With hundreds of pitches coming in each week from a variety of candidates, ranging from founders working on their Ph.D.s to those with massive exits in tech, Dumas sees strong momentum in startup innovation and capital flow.

The new markets Lowercarbon Capital is most excited about involve hard-to-decarbonize sectors such as heavy-duty transportation, chemicals, building materials, and energy production. The firm is also seeing big transformations underway in electricity production, recycling, plastics, fertilizer, and protein.

“These companies are going to be really successful, have high margins, and ultimately go after trillion-dollar industries,” Dumas said of targeted returns. “We absolutely hope to have huge exits, whether through the public markets or acquisition, same as you would expect in any venture fund.”

Forces of Innovation

When Al Gore sounded the alarm bells over global warming more than a decade ago with his film An Inconvenient Truth, investment in the space surged. But instead of reducing CO2 in the atmosphere, which was 380 parts per million (ppm) at the time, CO2 soared to 415 ppm, where it hovers today. Much criticism has been lodged at early investments in the space, but Dumas credits the movement for laying the groundwork for gains being made today.

Pointing to a G2 Venture Partners blog post that concluded that $25 billion invested in cleantech from 2006 to 2011 now has a combined market capitalization of more than $600 billion, Dumas said, “Many of those earlier investments actually panned out; they just needed a longer horizon.”

But he does see a marked difference in investing in the space today, thanks to key factors driving innovation.
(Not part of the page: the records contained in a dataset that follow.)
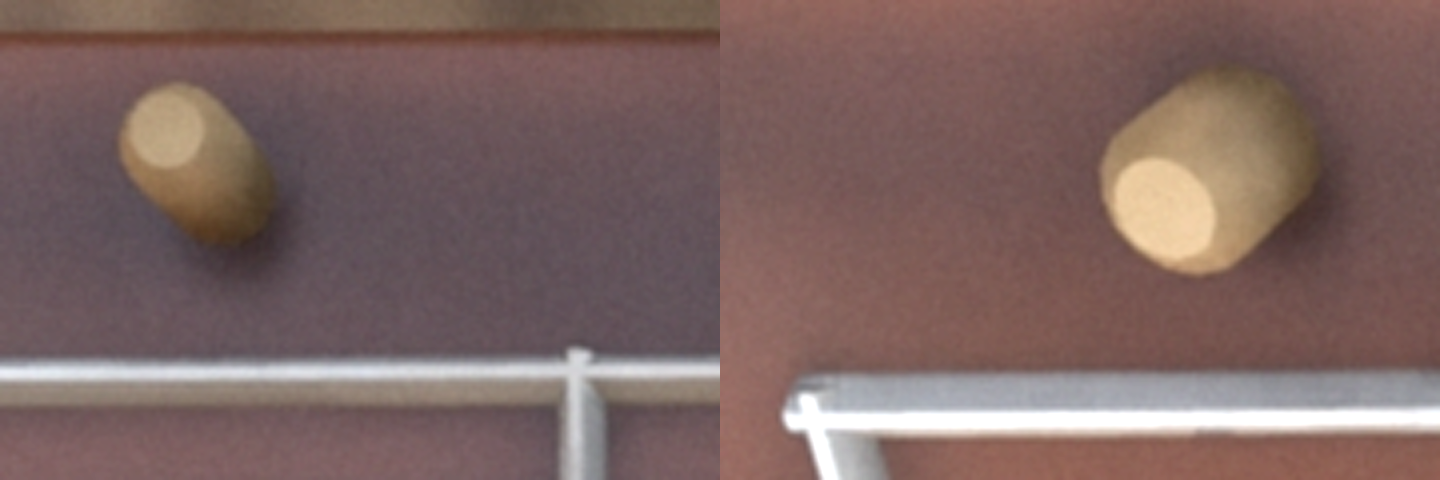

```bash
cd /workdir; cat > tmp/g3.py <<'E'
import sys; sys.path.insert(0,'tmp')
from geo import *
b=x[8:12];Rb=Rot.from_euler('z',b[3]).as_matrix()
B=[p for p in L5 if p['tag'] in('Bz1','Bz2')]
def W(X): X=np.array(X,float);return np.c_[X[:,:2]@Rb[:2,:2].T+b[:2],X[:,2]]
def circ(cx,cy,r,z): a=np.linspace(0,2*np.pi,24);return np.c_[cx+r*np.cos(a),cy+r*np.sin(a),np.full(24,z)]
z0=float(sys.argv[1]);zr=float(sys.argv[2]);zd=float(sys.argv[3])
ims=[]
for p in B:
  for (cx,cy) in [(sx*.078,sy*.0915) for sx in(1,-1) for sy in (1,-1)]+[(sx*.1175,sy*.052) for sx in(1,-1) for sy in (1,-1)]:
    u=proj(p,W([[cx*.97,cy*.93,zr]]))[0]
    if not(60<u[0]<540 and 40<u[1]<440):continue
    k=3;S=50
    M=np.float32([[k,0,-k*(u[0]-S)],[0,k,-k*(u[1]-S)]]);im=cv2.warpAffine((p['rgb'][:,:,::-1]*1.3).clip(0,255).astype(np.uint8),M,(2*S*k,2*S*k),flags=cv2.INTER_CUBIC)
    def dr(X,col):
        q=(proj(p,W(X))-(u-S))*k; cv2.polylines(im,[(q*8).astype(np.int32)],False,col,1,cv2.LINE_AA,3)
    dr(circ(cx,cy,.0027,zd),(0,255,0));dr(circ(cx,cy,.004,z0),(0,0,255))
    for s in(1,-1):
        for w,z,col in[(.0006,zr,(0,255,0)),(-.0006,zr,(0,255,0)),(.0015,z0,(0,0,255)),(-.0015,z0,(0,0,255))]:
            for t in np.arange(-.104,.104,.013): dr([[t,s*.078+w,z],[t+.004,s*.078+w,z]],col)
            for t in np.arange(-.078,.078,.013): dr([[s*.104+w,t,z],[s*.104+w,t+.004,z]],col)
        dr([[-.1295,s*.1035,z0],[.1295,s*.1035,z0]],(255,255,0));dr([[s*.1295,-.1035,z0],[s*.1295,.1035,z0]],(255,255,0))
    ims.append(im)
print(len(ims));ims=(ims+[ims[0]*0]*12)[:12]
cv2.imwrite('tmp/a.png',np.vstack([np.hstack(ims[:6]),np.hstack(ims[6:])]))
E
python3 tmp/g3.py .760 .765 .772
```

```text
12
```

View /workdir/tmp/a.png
These include declining renewable-energy costs, the emergence of synthetic biology techniques, and new electrochemistry, particularly for batteries.

“Today, it’s much easier to tackle key science and technology risks early on, and we’re seeding technologies that are cheaper, faster, more performative, and safer than the 100-year-old industrial processes that they’re replacing. For example, with cement nearly a tenth of global emissions, we’ve invested in a company that’s going to be making it at room temperature from renewable electricity and cheaper than the cost of ordinary portland cement today.”

Prior to becoming a venture capitalist, Dumas worked for the Obama administration in the office of the chief of staff, where he gained a deep understanding of the limits of what government alone can do to solve the climate crisis.

Dumas sees the private sector investing in early-stage startups as the “biggest lever” to have an impact on the environmental future of our planet in the shortest amount of time.

And he’s looking ahead to 2030, when he hopes Lowercarbon Capital’s investments — and their ambitious climate impact — will pay off.

If things go well, we’ll have massively decarbonized big industries like the electricity sector, lower-impact protein, scaled up electrochemical solutions for cement and steel, and commercialized fusion technology,” he notes. “And that would give us more confidence about the world we’re going to live in by 2050.”